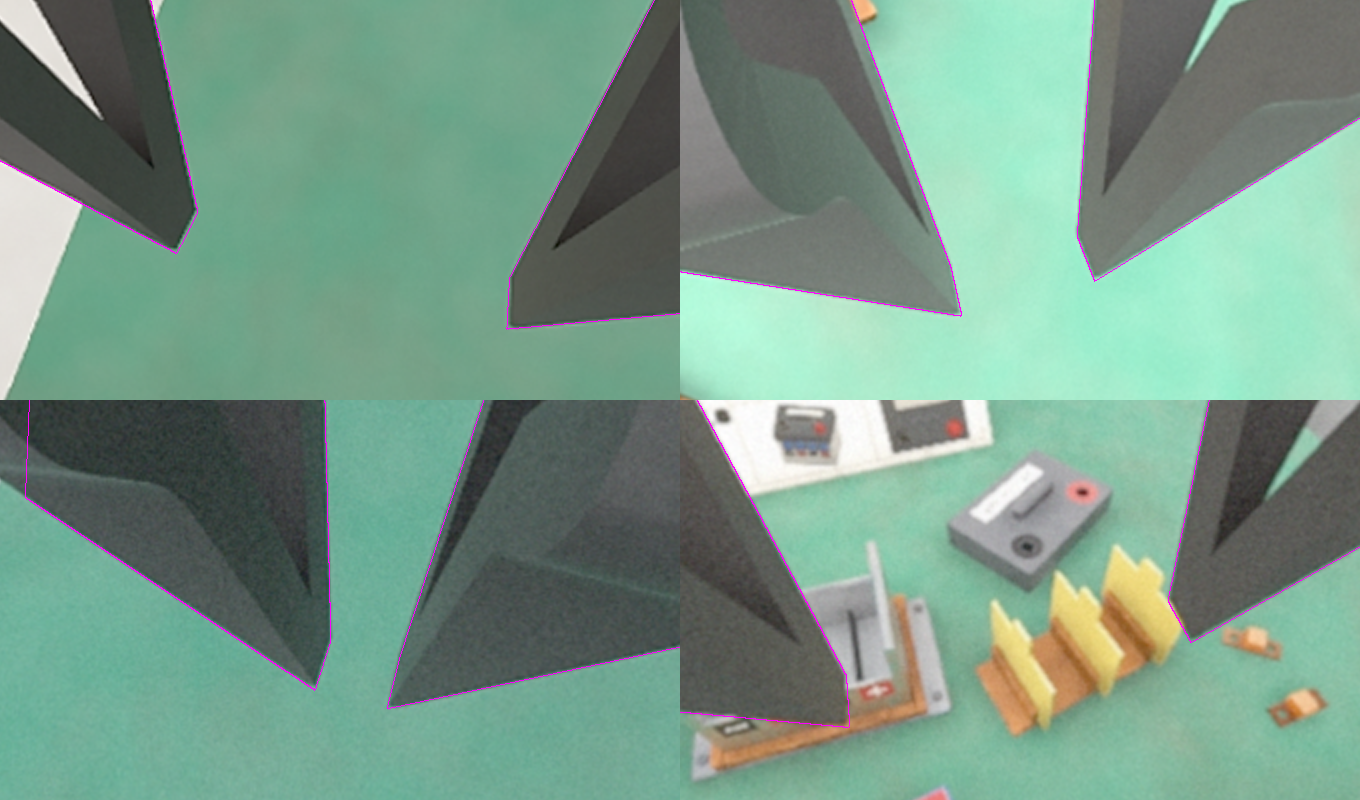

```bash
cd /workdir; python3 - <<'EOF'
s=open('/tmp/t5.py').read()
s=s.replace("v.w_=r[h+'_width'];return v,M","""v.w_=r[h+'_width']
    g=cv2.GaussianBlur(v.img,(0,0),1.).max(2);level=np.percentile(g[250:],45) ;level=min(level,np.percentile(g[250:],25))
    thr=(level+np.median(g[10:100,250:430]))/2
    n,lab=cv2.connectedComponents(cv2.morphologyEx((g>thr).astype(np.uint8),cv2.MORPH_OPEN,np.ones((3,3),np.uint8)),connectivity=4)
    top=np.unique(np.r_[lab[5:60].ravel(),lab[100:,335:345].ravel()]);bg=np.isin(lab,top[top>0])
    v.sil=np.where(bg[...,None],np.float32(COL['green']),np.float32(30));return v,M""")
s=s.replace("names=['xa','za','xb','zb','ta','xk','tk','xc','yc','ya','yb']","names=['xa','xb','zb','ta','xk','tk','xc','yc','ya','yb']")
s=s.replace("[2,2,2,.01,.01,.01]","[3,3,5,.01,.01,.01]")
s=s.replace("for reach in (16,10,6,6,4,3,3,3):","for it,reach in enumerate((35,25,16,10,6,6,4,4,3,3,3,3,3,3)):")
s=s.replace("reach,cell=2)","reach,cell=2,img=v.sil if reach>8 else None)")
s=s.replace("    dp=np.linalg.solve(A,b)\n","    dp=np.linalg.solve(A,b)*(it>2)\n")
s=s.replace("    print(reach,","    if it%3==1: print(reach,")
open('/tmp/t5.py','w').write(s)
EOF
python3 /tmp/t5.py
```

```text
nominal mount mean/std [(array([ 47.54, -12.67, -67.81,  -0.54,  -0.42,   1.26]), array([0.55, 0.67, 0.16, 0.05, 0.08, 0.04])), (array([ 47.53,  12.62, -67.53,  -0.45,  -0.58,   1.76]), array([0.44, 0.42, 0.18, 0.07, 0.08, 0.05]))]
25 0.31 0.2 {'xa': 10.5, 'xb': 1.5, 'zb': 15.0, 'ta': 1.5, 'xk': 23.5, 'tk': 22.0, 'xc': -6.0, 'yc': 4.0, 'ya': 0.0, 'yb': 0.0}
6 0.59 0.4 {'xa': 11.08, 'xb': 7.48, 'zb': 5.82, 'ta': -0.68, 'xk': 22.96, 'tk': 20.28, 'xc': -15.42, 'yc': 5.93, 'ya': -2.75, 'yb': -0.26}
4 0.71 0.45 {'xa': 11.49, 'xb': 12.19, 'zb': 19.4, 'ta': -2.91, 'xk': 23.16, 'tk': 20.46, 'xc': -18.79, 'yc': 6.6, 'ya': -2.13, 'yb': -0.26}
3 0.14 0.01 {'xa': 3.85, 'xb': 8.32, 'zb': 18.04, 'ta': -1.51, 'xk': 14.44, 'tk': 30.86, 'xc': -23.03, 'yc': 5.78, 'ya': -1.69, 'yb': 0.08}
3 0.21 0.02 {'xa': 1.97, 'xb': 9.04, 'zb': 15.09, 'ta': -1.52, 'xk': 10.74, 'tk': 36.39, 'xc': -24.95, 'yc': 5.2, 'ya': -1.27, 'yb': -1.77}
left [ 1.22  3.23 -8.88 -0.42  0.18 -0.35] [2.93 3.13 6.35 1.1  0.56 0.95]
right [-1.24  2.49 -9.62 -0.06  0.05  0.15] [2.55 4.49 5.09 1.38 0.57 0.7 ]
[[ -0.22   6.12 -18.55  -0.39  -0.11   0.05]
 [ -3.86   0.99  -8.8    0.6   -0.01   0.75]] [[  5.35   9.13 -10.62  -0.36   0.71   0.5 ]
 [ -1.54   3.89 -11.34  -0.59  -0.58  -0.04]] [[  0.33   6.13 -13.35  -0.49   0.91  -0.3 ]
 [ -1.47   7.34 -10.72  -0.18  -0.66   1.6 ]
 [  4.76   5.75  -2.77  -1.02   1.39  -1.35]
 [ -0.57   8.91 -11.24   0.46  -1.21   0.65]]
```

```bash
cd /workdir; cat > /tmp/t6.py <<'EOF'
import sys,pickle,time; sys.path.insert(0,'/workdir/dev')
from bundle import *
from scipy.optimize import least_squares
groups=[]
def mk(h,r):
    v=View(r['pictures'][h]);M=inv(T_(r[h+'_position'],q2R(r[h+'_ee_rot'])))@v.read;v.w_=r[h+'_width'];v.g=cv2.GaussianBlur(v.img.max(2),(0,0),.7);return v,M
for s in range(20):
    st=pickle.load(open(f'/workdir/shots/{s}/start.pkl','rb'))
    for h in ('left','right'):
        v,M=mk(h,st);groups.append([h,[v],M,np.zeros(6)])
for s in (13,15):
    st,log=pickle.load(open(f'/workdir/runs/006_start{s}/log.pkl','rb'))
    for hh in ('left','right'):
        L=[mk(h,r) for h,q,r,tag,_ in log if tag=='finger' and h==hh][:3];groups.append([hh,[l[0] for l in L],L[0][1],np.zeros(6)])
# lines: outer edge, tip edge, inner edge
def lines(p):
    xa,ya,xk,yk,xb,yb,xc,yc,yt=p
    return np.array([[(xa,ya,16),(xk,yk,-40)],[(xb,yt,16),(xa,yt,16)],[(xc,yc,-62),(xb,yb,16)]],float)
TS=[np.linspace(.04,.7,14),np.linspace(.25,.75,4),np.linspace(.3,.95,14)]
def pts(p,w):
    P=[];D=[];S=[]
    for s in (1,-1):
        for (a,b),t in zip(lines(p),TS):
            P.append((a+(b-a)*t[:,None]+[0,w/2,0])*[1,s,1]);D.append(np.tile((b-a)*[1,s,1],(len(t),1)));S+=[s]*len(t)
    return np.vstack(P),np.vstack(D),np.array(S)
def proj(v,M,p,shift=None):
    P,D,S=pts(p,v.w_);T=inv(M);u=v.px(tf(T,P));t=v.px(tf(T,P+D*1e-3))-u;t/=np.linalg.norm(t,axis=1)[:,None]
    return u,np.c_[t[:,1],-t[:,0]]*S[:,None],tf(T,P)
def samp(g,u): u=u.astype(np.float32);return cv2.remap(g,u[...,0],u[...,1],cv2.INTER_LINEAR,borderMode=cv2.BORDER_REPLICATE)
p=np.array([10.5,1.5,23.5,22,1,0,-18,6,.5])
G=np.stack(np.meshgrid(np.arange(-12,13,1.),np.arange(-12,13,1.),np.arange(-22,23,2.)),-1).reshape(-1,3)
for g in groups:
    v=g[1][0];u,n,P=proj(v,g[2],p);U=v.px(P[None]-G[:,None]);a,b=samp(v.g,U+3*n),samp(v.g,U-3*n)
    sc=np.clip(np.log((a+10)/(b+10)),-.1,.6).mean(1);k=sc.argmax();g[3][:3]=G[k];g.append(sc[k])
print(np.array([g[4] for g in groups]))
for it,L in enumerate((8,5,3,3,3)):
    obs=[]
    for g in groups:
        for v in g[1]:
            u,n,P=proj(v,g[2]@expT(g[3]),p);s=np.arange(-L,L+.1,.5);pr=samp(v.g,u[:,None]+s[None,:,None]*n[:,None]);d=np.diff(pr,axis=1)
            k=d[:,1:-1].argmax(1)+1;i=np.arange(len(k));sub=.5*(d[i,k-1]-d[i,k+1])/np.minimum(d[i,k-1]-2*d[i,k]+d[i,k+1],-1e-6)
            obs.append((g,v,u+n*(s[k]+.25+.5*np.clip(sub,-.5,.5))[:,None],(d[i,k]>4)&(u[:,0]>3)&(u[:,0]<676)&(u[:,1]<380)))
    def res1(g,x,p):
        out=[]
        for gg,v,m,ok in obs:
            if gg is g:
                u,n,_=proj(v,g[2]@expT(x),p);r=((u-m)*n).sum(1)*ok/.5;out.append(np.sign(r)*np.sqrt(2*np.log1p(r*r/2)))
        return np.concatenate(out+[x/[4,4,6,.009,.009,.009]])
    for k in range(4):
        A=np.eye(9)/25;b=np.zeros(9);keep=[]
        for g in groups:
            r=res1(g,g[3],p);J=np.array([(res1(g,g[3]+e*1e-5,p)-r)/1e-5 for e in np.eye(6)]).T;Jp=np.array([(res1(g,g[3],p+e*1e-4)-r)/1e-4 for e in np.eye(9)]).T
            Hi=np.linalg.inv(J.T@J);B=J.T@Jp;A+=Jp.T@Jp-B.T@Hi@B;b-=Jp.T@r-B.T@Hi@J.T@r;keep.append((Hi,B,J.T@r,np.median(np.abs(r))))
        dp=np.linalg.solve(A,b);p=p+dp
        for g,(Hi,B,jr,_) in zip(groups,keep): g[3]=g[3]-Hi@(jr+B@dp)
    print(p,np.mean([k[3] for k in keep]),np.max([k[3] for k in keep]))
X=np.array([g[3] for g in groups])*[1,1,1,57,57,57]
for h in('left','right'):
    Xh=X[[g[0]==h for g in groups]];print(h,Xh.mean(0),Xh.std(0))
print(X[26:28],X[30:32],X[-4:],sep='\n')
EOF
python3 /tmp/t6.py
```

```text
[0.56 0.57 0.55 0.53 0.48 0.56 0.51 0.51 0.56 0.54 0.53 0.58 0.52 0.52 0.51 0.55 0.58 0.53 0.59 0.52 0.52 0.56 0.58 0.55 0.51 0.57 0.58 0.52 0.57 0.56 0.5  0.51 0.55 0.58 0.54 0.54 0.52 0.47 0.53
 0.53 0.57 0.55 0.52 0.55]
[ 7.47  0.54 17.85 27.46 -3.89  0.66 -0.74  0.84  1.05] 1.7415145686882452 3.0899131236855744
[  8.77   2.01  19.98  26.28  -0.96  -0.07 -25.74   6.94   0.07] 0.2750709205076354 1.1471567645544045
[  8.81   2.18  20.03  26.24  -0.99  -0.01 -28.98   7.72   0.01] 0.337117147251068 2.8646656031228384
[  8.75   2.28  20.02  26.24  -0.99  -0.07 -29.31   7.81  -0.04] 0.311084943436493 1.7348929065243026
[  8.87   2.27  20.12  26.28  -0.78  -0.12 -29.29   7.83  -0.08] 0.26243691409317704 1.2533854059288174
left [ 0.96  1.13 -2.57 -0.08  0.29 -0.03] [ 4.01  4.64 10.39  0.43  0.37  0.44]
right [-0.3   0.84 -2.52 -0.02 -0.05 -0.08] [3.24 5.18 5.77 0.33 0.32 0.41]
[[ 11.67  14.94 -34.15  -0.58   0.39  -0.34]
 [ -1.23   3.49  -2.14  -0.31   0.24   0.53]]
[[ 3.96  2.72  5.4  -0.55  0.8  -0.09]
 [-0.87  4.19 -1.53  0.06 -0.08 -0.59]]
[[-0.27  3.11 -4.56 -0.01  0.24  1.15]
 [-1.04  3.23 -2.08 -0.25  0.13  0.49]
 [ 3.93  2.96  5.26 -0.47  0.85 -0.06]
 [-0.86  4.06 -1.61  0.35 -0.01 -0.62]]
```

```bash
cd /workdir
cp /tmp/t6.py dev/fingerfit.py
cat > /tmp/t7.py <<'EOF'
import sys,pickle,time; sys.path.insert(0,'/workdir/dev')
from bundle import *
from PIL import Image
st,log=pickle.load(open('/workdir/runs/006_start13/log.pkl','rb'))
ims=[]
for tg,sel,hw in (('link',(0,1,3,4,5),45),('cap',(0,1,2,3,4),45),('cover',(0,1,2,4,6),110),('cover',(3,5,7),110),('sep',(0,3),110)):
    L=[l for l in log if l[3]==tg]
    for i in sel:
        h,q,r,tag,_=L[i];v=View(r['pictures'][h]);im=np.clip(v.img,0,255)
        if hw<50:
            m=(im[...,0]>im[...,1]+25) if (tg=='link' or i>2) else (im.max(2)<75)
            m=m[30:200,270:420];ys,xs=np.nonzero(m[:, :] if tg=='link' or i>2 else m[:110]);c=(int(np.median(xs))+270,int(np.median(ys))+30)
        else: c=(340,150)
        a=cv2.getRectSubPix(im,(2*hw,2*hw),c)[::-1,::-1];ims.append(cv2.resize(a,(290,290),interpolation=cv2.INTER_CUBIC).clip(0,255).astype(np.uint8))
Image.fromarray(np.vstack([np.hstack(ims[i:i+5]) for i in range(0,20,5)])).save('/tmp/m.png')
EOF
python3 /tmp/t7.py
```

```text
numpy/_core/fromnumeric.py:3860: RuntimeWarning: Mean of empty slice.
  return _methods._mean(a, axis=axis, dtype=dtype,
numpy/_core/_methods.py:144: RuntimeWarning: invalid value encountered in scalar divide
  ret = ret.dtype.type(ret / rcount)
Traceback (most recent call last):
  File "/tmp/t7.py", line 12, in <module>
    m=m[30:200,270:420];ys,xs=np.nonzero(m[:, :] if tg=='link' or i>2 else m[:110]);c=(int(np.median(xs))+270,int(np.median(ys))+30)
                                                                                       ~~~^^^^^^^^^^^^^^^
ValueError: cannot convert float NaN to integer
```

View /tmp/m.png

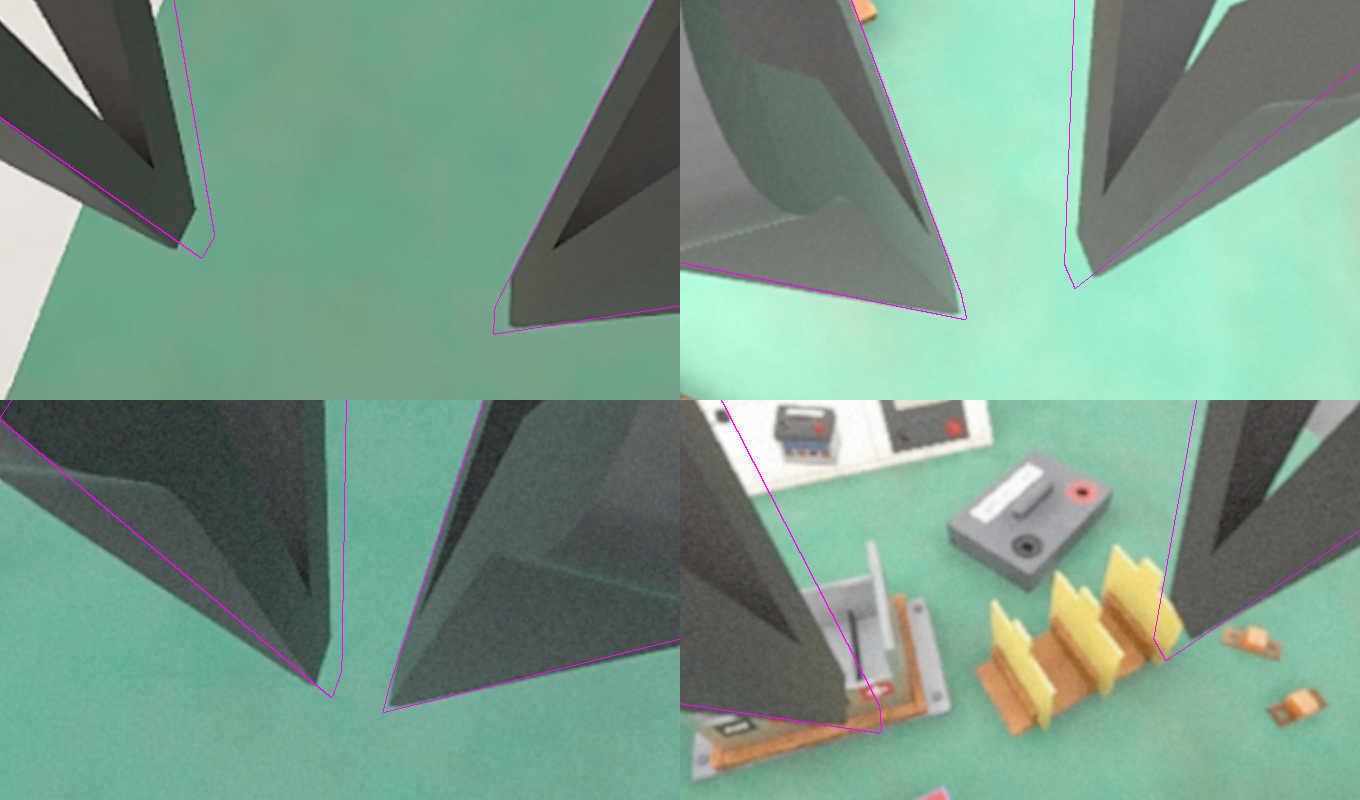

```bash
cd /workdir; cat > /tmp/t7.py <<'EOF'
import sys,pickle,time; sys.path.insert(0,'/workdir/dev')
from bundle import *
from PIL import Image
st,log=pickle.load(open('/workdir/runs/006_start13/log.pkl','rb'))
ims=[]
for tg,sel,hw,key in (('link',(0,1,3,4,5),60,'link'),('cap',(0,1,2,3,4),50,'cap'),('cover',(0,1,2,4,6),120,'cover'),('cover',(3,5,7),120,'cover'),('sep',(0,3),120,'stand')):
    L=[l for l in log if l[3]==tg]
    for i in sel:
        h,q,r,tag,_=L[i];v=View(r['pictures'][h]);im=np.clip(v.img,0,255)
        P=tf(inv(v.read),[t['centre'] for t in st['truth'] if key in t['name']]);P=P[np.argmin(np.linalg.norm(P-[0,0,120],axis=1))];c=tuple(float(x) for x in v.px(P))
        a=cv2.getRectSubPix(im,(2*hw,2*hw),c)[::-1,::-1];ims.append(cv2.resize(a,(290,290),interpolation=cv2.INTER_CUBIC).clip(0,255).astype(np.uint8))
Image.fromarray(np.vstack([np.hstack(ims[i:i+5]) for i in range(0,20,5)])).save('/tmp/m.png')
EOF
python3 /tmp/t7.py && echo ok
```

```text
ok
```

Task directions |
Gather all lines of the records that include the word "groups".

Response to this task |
groups=[]
        v,M=mk(h,st);groups.append([h,[v],M,np.zeros(6)])
        L=[mk(h,r) for h,q,r,tag,_ in log if tag=='finger' and h==hh][:3];groups.append([hh,[l[0] for l in L],L[0][1],np.zeros(6)])
for g in groups:
print(np.array([g[4] for g in groups]))
    for g in groups:
        for g in groups:
        for g,(Hi,B,jr,_) in zip(groups,keep): g[3]=g[3]-Hi@(jr+B@dp)
X=np.array([g[3] for g in groups])*[1,1,1,57,57,57]
    Xh=X[[g[0]==h for g in groups]];print(h,Xh.mean(0),Xh.std(0))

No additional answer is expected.